Why would you choose to focus on making connections in texts?
In social studies, students are often asked to make inferences. This involves identifying and reading a range of texts and making a conclusion based on the summary of the evidence.
Sometimes the inference is inconclusive, leaving the student uncertain of what they can claim based on the reading. This is speculation and should be investigated further or described using phrases such as “it appears” or “it seems likely”.
At other times, students need to link pieces of text information to their prior knowledge. Knowing to check any prior knowledge for accuracy is an important aspect of learning to make inferences.
Recognising the limitations of evidence is an important aspect of learning to infer in the humanities and social sciences.
What teaching is needed?
Ask students questions that require different responses, for example:
- Questions that can be answered by locating information from the text, for example, when or why something occurred. The answers are explicitly stated.
- Questions that require students to use and check their prior knowledge for accuracy.
- Questions that prompt inference require students to locate more than one piece of relevant information, combine these pieces, and think about what these mean. You may need to introduce this strategy by modelling the questions and answers. For example:
Q: What do you notice about women’s employment around 1900?
A: Teaching and nursing seemed to be more common jobs for women at that time rather than being lawyers or doctors.
Q: What evidence did you use to make that inference?”
A: In 1901, the New Zealand Women Teachers' Association was formed, and the Nurses’ Registration Act provided training for nurses that same year. 1896 was the year the first woman graduated as a doctor, and 1897 was the year of the first woman law graduate.

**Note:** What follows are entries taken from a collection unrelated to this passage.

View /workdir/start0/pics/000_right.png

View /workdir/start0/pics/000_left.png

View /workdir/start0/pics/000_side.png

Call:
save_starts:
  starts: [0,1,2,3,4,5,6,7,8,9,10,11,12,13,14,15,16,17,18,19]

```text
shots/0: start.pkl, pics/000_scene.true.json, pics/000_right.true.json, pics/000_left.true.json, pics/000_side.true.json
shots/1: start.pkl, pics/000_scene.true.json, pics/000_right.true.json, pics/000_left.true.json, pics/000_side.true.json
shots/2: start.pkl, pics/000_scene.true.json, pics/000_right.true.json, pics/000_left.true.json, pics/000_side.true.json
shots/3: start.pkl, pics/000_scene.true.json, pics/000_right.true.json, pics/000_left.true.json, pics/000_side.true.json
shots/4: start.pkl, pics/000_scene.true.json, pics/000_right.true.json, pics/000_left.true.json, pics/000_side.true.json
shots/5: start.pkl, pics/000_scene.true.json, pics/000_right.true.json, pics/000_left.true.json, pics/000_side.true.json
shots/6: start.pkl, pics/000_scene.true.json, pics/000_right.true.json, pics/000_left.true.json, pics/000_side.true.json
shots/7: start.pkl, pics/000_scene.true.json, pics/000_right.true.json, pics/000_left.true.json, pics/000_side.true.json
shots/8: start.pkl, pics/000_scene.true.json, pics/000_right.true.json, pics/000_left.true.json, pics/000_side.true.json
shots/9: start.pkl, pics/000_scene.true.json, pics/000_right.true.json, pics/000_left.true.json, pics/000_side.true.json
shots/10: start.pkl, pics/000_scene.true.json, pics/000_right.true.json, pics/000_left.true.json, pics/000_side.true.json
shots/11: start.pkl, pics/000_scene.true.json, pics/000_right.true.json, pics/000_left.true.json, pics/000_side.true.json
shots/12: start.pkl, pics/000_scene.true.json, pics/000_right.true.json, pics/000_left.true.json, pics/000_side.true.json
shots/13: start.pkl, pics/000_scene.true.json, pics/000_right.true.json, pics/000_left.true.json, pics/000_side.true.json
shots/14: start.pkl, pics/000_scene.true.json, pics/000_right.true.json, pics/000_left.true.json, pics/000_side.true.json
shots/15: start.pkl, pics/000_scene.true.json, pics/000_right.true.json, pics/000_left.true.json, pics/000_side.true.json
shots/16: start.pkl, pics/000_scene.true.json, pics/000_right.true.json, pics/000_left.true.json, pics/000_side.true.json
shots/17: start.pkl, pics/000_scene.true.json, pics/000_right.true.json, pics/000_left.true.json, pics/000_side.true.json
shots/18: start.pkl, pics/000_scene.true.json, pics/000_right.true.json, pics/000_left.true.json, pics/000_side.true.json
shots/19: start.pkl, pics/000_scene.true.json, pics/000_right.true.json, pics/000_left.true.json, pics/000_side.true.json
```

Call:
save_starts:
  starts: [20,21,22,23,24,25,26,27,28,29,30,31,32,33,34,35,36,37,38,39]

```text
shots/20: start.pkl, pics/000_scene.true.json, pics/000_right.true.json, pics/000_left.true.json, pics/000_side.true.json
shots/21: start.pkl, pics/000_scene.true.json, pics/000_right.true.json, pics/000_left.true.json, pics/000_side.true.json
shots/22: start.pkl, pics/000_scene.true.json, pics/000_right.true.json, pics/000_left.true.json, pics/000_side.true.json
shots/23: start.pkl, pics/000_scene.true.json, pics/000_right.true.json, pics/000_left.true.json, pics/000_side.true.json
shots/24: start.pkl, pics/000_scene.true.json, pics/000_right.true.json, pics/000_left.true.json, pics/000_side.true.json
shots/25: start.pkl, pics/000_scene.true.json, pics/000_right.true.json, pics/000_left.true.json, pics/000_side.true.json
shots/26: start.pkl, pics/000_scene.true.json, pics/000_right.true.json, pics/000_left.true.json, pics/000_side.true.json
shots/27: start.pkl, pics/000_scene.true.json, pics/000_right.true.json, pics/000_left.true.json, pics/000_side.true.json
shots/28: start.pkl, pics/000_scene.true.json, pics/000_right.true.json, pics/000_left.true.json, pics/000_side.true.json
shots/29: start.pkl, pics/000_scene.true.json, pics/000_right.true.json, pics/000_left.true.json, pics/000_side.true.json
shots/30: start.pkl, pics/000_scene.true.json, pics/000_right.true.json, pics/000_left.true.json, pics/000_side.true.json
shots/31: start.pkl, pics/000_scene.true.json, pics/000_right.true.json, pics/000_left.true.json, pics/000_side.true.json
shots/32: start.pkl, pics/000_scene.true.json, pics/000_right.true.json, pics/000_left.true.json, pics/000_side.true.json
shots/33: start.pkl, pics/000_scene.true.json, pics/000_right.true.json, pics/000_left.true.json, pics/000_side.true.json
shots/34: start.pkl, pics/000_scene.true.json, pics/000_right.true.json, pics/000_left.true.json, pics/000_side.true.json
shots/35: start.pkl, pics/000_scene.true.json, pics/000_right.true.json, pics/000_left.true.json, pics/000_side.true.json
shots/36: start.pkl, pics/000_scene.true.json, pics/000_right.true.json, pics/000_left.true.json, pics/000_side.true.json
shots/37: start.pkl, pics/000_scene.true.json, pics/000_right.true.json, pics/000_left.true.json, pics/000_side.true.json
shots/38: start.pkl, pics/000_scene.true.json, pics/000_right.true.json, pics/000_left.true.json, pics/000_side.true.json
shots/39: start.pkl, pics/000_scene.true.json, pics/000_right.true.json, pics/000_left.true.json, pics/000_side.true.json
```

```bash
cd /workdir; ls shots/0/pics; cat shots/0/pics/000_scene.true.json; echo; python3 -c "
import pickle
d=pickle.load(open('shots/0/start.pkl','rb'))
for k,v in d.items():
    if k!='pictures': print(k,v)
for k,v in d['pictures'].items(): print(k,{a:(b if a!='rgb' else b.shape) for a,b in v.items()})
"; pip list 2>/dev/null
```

Q: How did you make that inference?
A: I found pieces of related evidence about employment for women from around 1900, I looked at how they could be combined and what I could reasonably claim from that evidence. There were some things that showed that a lot of women must be involved. But the fact that only the first women graduated in law and medicine in the mid-1890s suggests that not many women would have been in those professions.
What are you looking for?
Look for students increasingly using evidence from text in their answers and gathering information through inference. Notice whether students recognise that they need to check their prior knowledge.
Next steps
Continue to introduce new text types.